Anschussseminar

Am Samstag, dem 07.09.2019, fand bei bewölktem Himmel ein Anschussseminar auf dem Kirchscheider Hof in Lohmar statt. Elisabeth Trimborn, die Vorsitzende des Hegerings 03 begrüßte
die beiden Dozenten, Herrn Georg Schneider (Schweißhundestation Lohmar) und Herrn Holger Haas, Büchsenmacher aus Troisdorf und designierter Nachfolger von Herrn Schneider sowie die rund 40 Teilnehmer.

 

Unter der kompetenten und fachkundigen Anleitung wurden die Anwesenden über das richtige Verhalten vor und nach dem Schuss informiert. Jeder Jäger wurde zunächst in die Verantwortung genommen, dem Thema die Bedeutung zu geben, die ihm gebührt, denn „die beste Nachsuche ist die, die gar nicht erst durchgeführt werden muss“.

 

Der Kammerschuss auf breit stehendes Wild ist waidgerecht und birgt das geringste Risiko einer Nachsuche. Sollte es jedoch zu einem Fehlschuss kommen, muss der Schütze genau  wissen, wo er abgekommen ist, wie das Stück zeichnete und wohin es absprang. Aus Tierschutzgedanken sind die Nachsuche, die richtige Einordnung von Pirschzeichen und das Führen von speziell ausgebildeten Schweißhunden notwendige Bestandteile der Jagdausübung. „Jeder Schuss wird nachgesucht“ ist das Credo einer waidgerechten Jagd.
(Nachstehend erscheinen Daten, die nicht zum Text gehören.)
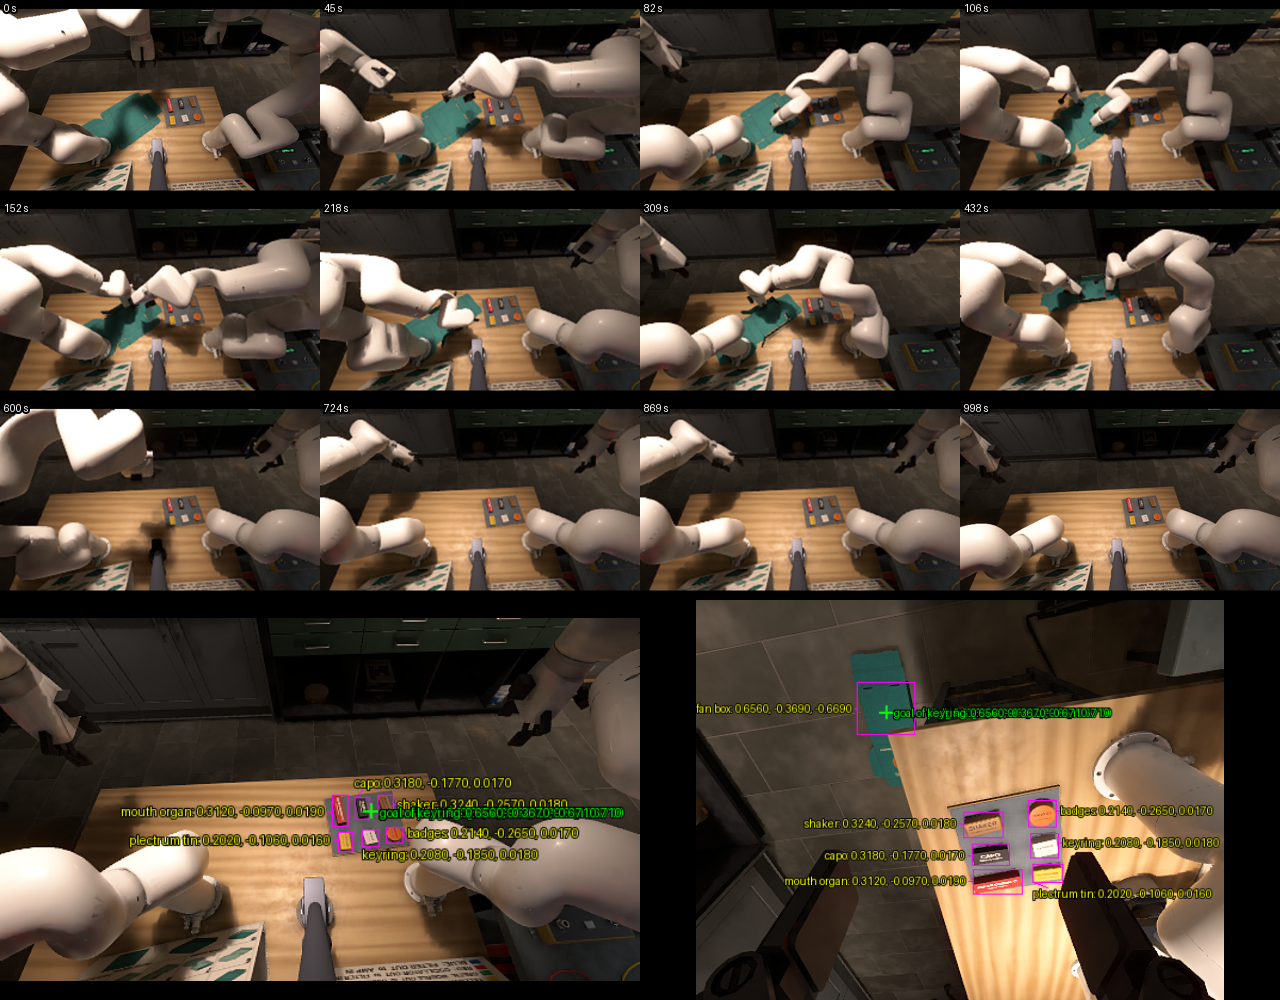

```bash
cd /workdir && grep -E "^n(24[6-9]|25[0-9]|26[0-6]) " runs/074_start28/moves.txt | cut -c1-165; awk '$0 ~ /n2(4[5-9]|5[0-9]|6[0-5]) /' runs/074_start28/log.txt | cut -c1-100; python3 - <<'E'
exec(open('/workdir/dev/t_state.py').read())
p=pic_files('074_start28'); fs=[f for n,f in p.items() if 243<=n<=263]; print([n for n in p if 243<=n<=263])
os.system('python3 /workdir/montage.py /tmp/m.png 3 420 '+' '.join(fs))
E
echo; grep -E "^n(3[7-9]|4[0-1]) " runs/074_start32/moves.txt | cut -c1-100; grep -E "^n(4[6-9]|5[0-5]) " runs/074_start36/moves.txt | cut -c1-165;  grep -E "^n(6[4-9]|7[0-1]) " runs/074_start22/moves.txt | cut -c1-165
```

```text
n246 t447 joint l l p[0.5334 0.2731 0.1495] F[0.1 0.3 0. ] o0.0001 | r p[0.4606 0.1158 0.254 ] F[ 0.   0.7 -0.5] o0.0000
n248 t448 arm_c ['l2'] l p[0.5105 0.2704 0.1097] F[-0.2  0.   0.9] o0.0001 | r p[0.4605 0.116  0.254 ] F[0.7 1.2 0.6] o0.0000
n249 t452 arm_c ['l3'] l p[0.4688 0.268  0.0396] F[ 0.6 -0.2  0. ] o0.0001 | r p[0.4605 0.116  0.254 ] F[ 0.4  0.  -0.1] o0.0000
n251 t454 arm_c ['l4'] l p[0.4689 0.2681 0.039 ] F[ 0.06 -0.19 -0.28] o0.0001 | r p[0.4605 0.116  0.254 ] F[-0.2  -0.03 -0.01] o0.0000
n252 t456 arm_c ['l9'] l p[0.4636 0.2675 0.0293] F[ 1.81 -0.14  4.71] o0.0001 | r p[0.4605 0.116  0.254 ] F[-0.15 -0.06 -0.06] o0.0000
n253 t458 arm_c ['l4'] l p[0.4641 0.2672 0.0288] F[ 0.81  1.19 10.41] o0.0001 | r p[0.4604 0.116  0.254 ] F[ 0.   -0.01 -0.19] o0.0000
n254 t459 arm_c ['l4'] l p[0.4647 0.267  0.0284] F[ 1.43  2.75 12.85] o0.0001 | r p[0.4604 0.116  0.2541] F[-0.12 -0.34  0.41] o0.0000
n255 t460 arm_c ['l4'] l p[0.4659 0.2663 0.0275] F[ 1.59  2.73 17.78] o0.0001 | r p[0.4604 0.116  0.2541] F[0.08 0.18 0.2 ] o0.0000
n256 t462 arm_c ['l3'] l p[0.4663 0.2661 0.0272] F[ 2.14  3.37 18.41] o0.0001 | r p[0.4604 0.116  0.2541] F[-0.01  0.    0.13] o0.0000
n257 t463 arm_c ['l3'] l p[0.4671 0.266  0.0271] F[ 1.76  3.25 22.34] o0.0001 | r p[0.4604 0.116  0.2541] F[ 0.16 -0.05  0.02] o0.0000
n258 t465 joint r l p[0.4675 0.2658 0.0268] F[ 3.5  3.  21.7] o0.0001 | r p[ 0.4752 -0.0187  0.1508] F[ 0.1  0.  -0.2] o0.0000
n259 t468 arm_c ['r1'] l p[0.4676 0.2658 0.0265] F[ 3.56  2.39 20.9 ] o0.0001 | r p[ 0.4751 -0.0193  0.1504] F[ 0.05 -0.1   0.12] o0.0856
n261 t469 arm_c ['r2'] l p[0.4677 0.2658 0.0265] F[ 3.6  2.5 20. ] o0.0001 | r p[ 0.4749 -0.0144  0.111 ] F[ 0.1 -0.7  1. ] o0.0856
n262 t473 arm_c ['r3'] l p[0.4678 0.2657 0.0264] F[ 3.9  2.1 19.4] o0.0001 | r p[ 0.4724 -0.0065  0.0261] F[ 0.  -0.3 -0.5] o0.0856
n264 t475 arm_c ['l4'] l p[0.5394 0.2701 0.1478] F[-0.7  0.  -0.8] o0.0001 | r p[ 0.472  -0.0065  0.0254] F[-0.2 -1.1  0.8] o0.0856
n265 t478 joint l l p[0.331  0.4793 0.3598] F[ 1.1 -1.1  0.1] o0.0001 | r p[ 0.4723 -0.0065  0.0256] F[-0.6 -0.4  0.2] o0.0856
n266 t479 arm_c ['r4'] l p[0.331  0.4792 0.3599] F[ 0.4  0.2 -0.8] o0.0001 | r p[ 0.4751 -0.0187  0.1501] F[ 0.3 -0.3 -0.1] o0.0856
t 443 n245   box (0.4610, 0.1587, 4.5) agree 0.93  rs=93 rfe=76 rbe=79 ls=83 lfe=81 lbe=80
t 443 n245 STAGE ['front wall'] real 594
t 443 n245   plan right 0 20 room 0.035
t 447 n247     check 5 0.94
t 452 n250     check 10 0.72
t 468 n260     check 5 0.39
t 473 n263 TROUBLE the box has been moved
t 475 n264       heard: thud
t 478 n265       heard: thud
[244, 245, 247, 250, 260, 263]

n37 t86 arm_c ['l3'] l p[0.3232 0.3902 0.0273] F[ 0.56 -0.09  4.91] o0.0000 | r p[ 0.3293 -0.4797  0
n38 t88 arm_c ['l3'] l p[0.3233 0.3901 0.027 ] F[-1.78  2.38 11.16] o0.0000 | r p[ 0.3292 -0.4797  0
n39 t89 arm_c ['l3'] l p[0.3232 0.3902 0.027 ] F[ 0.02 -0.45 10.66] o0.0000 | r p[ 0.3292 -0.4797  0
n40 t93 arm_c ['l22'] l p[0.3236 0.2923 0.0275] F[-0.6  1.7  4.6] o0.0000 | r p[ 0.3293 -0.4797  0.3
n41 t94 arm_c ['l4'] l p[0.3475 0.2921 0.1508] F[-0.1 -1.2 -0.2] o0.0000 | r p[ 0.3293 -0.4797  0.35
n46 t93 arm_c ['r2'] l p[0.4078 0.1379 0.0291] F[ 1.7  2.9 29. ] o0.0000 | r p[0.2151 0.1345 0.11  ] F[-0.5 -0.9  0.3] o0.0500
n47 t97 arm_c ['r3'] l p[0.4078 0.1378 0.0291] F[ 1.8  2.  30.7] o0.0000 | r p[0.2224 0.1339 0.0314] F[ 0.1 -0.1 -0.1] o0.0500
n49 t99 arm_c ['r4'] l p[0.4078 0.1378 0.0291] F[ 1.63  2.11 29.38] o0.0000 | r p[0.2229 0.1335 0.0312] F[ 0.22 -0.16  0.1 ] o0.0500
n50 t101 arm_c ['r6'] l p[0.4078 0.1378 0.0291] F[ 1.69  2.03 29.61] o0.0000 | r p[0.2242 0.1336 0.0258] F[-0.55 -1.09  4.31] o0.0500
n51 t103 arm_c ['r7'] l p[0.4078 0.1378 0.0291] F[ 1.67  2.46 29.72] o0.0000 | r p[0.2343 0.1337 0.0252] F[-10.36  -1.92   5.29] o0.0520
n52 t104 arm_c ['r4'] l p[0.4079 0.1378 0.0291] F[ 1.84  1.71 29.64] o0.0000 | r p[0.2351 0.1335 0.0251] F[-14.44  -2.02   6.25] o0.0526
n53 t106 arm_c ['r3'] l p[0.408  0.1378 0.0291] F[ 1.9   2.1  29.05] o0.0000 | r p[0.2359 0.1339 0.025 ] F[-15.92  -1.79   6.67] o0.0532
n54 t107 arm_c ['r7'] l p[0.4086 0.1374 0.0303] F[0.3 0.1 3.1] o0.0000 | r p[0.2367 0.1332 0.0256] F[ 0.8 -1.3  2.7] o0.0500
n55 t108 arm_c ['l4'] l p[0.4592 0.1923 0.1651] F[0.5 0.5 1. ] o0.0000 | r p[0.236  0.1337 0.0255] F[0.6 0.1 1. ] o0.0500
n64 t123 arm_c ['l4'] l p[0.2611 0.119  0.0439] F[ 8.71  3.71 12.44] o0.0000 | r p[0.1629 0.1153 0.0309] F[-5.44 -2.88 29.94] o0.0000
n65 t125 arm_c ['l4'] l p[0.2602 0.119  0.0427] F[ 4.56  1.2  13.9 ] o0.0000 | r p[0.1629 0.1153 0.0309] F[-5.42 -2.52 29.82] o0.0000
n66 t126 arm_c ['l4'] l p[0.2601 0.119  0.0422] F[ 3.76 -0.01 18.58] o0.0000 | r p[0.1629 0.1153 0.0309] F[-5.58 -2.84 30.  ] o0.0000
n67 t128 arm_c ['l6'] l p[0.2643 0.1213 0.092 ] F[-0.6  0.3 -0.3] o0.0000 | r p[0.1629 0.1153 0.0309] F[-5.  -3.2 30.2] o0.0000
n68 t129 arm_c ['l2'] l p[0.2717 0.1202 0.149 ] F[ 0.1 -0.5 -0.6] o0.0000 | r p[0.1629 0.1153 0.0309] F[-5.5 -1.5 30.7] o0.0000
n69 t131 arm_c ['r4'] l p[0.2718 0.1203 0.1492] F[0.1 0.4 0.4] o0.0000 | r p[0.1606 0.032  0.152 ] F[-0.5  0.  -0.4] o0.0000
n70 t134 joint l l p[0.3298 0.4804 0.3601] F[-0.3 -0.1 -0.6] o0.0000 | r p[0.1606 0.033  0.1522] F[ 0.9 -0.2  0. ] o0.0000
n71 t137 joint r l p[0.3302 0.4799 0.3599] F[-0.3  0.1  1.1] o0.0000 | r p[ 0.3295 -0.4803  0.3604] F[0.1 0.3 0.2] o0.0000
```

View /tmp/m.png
Damit ist jedoch nicht die sofortige Suche ohne Zeitaufschub gemeint, sondern der Zeitpunkt mit den besten Erfolgsaussichten. Herr Schneider wies ausdrücklich darauf hin, dass die anerkannten Nachsuchegespanne jederzeit, auch bei widrigen Witterungsbedingungen und Nachts, kostenlos und verschwiegen ihre Arbeit im Dienste der Kreatur nachkommen. 

 

Nach dem Schuss ist zunächst in Ruhe abzuwarten. Das beschossene Stück soll nicht aus dem Wundbett aufgemüdet werden, da es, derart verhetzt, trotz schwerer Verletzung oft noch weite Strecken flüchtet. Laufschüsse beispielsweise sollten nicht angegangen werden. Der durch die Verletzung verursachte Adrenalinschub klingt ab, durch Muskelverspannungen, Blutergüsse etc. wird das Wild steif und ungelenk und kann vom Hund schnell gestellt werden.

 

Nach einer angemessenen Wartezeit muss der Jäger den Anschuss  markieren  (z.B.Flatterband) und nach Pirschzeichen suchen, ohne diese zu vertreten. Daraus ergeben sich für den  Schweißhundeführer notwendige Hinweise wie Schnitt- und Schlaghaare, Schweiß, Knochensplitter, Wildbret- und Äserteile sowie Beschädigungen an Bäumen. Weitere wichtige Grundlage für eine Nachsuche ist das ordnungsgemäß ausgefüllte „Anschussprotokoll“ (kostenloses Standardprotokoll „Schweißhundestation“ LJV, NRW). Hier werden Angaben wie Wildart, Stellung beim Schuss, Fluchtrichtung und Pirschzeichen verschriftlicht. Fehlerhafte Angaben, oft aus Schamgefühl, führen zu qualvollem Verenden, deshalb sind wahrheitsgemäße Angaben zwingend notwendig. Herr Schneider betonte, das kein jagdliches Handeln kritisiert wird, sondern dem Wild Leid erspart werden soll.

 

Angereichert wurde der Vortrag durch zahlreiche Anekdoten und Geschichten aus dem Alltag eines Nachsucheführers, so beispielsweise die längste Nachsuche mit mehr als 30km vom Anschussort entfernt.

 

Der Theorie folgte ein praktischer Teil. Hier wurden die Wirkungen der Geschosse im Wildkörper im Revier veranschaulicht. Fünf verschiedene Stationen waren vorbereitet, an denen kleine Grüppchen von Teilnehmern unterschiedliche Anschüsse (Vorderlauf, Keule, Äser, Krell- und Waidwundschuss) in Augenschein nehmen und Pirschzeichen sichern konnten. Zusätzlich wurde das Schussbild zweier Zerlegungsgeschosse auf einer weißen Stoffbahn dargestellt, um die Gefährdung des Umfeldes durch austretende Splitterreste zu verdeutlichen.

 

Alle Teilnehmer, auch unsere erfahrensten Jäger, waren von dem lehrreichen und anregenden Seminar begeistert, ein absolutes „Muss“ für jeden Jäger, so die einstimmige Meinung.